Will a backhoe or bulldozer be effective against honey locust?
 
Greybeard,

The qt remedy, qt 2,4 d, pint of surfactant mixed in 100 gallons. Is that a spot spray, or do you spray the whole pasture with it?
 
Whole pasture and I'll post pics tomorrow of the results of using that mix rate on about 10,000 small chinese tallow--4-10" tall, with a mix of goatweed and some other big broadleaf plant I am not sure what is. A single pass, about 4 mph with a boomless setup.
If I miss some (and I do) I just go back a few days later and use the wand I have on my pasture sprayer.
(again, I don't presume to infer this method will work on anything other than tallow, goatweed and gum trees--and gum trees are more difficult to kill and take longer to die than anything else.)

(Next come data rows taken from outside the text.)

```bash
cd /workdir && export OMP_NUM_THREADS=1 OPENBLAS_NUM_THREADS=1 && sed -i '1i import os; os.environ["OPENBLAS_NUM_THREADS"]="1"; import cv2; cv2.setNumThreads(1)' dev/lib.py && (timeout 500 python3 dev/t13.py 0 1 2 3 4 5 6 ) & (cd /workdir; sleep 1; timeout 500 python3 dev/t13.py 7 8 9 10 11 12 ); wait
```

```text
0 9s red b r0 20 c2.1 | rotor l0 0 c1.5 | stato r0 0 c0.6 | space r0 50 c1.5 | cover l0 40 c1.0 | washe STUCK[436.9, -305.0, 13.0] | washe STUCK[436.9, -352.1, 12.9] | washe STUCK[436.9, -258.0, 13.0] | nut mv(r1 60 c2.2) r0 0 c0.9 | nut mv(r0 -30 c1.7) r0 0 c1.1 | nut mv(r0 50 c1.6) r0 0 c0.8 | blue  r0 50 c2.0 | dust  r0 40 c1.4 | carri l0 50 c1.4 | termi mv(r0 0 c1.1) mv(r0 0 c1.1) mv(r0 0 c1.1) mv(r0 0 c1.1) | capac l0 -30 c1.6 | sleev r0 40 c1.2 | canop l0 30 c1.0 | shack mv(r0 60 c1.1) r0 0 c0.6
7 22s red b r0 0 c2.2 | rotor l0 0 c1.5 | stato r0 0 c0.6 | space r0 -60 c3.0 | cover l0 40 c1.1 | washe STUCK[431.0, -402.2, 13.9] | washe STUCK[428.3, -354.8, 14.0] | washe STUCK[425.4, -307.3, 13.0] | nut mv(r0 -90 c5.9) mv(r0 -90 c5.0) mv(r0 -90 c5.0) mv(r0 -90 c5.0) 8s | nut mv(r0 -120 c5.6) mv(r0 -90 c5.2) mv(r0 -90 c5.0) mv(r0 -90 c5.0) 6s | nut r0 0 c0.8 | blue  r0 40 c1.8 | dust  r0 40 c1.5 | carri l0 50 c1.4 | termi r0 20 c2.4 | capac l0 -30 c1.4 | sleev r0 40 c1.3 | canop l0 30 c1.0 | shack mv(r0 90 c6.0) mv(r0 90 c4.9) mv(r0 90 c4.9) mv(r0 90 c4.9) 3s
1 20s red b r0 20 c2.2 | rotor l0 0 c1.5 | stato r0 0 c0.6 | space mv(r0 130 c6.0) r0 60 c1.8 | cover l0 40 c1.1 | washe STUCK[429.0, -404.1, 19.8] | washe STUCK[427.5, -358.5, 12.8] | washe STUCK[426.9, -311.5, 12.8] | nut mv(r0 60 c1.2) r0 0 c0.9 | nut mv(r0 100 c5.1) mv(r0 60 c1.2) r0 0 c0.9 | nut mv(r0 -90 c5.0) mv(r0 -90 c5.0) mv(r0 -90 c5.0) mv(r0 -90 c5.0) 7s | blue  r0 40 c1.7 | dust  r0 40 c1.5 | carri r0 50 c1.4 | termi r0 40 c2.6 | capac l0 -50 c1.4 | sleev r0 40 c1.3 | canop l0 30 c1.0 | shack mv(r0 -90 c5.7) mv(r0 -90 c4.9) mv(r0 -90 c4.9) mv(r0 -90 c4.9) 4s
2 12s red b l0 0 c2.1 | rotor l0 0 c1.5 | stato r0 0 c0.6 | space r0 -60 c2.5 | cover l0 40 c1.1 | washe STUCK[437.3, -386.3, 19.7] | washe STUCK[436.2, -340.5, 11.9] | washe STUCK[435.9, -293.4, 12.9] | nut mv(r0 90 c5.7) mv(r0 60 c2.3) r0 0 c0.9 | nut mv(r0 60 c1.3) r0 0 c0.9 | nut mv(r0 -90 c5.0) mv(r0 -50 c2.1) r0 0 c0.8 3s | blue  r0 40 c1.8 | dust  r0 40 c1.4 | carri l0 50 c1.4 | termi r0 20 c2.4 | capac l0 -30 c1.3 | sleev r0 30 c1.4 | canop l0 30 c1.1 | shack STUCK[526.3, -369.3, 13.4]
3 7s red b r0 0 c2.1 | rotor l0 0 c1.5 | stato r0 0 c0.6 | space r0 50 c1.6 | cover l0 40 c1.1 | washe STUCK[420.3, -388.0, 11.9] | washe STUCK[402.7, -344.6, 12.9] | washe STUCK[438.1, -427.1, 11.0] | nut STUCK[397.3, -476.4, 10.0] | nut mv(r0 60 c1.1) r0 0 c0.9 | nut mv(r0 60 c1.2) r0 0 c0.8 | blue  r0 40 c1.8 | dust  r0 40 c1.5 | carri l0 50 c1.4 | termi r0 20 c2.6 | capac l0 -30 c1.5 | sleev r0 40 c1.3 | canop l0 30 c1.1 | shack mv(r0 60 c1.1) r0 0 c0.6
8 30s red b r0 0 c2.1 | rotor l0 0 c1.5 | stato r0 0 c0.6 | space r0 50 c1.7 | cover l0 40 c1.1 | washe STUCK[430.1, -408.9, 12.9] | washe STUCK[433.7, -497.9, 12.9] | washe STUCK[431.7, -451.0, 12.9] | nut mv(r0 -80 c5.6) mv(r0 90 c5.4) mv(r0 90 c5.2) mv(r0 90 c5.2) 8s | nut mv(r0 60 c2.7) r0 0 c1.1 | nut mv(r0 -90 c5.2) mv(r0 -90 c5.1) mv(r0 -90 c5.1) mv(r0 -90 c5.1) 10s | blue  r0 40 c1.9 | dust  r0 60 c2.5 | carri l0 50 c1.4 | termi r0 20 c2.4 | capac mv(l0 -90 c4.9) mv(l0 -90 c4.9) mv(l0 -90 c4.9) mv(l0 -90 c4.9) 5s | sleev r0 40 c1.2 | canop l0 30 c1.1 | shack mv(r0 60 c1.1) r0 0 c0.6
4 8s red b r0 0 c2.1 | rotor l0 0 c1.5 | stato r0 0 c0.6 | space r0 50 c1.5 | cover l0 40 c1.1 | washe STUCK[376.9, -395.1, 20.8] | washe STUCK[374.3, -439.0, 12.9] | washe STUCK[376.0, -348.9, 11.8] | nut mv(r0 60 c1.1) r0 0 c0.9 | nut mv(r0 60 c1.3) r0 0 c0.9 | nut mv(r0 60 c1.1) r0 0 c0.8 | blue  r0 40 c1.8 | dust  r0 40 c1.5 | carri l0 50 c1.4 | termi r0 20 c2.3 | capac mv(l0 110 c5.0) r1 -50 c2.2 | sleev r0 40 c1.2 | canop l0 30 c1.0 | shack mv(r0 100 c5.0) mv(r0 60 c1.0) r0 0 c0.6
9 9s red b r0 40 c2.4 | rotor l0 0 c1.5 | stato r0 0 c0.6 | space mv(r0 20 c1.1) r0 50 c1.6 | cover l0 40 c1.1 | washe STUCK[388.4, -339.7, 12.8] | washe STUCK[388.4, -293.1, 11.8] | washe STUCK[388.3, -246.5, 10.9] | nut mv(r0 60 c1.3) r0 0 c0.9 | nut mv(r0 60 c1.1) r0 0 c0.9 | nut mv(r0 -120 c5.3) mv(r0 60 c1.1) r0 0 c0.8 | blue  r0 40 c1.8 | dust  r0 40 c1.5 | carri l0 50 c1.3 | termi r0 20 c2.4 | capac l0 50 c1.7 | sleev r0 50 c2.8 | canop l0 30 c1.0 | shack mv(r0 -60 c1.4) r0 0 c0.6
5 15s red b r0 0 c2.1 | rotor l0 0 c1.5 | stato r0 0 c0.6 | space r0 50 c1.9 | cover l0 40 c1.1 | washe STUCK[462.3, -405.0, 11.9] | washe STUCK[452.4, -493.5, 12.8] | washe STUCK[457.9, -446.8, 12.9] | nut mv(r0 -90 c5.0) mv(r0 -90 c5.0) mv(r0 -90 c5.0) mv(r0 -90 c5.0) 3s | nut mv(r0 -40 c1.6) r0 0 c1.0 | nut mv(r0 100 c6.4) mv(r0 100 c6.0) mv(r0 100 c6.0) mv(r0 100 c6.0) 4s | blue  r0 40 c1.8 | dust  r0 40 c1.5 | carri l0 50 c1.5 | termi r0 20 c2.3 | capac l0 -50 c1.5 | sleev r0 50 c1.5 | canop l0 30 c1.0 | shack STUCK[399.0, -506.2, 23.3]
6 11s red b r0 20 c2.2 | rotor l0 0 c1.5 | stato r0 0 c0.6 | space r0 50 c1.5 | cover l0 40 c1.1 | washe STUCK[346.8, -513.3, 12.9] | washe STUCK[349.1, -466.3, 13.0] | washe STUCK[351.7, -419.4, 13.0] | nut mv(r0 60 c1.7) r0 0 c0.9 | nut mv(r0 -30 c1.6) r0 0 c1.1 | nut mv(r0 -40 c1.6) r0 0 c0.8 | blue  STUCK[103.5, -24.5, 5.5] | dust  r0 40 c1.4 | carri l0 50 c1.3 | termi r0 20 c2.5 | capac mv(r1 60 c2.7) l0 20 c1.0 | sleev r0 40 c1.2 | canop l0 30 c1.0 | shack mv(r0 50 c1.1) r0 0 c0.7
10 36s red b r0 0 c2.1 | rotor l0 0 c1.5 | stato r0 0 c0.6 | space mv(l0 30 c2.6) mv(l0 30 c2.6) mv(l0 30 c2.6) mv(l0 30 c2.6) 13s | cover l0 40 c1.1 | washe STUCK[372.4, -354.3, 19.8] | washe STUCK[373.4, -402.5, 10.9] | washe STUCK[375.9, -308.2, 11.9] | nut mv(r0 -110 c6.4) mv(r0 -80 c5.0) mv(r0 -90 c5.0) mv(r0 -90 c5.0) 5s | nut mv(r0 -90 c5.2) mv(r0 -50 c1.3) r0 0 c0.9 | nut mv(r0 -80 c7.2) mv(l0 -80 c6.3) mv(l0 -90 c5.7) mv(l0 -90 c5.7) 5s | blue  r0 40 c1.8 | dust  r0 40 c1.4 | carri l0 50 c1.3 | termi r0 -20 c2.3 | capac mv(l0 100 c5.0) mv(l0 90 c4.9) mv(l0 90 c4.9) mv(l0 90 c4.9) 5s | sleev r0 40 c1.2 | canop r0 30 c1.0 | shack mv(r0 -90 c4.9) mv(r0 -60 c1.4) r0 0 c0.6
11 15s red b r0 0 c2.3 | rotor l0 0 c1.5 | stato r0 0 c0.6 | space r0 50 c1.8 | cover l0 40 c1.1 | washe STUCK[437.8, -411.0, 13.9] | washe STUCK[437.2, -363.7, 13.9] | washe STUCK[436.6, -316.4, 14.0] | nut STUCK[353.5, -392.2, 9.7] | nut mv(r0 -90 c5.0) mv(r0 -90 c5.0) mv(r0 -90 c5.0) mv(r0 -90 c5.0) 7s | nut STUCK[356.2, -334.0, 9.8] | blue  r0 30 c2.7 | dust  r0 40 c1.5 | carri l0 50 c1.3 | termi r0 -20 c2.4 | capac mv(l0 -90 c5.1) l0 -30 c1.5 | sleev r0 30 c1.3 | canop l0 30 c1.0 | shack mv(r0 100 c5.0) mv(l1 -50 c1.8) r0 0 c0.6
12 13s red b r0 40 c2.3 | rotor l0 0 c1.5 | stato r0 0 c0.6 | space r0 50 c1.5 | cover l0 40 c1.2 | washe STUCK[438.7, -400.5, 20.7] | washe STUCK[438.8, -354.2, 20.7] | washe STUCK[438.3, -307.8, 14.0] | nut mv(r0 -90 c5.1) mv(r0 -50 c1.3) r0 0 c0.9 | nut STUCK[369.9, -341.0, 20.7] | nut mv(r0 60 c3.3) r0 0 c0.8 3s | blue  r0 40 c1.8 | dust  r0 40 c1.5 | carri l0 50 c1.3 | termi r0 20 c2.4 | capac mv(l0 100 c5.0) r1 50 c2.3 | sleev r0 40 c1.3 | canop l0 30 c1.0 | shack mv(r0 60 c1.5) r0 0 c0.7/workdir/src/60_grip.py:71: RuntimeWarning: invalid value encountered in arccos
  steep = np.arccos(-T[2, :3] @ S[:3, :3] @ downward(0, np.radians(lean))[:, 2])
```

A pic I took back in April, showing growing tallows:
cowsandtallow015.jpg


The wing dam of my pond with growing tallow in April--I had to use my wand on all these due to the close proximity of water--I just don't like using the broad area nozzles here and getting herbicide in my pond or in anything that can run off into the river.
cowsandtallow043.jpg


I will take pics tomorrow from the same vantage point after spraying within the last week or 2.
I have quite a few of these--we call them Senna Beans. When they get big, they are a bear to kill and they drop beans like crazy. Took this pic the afternoon after spraying that morning. Look close, you can see the blue dye from my broadcast sprayer still visible, but it is already wilted and dying.
spray005.jpg


Taken the same day, wilting tallowfrom that morning's spraying:
spray001.jpg




Same area--dog fennel, goatweed, french mulberry, and tallow wlting:
spray002.jpg




Wish I could use Grazon or some of the other chemicals but just can't.

And for beginners--PLEASE, wear long sleeves, gloves, something on your head. I wear a hardhat, with a towel draped over my neck, rubber chem gloves, and always a long sleeve shirt. If I'm in wind and using the wand, I also wear a full face plastic face shield that I normally use when using a grinder. Remedy and 2,4d aren't terribly toxic, but if you do a lot of spraying, you just can't be too careful IMO, especially if your tractor doesn't have a cab (mine does not).
 
How many ounces of remedy, and 2,4 d do you estimate that that you are applying per acre?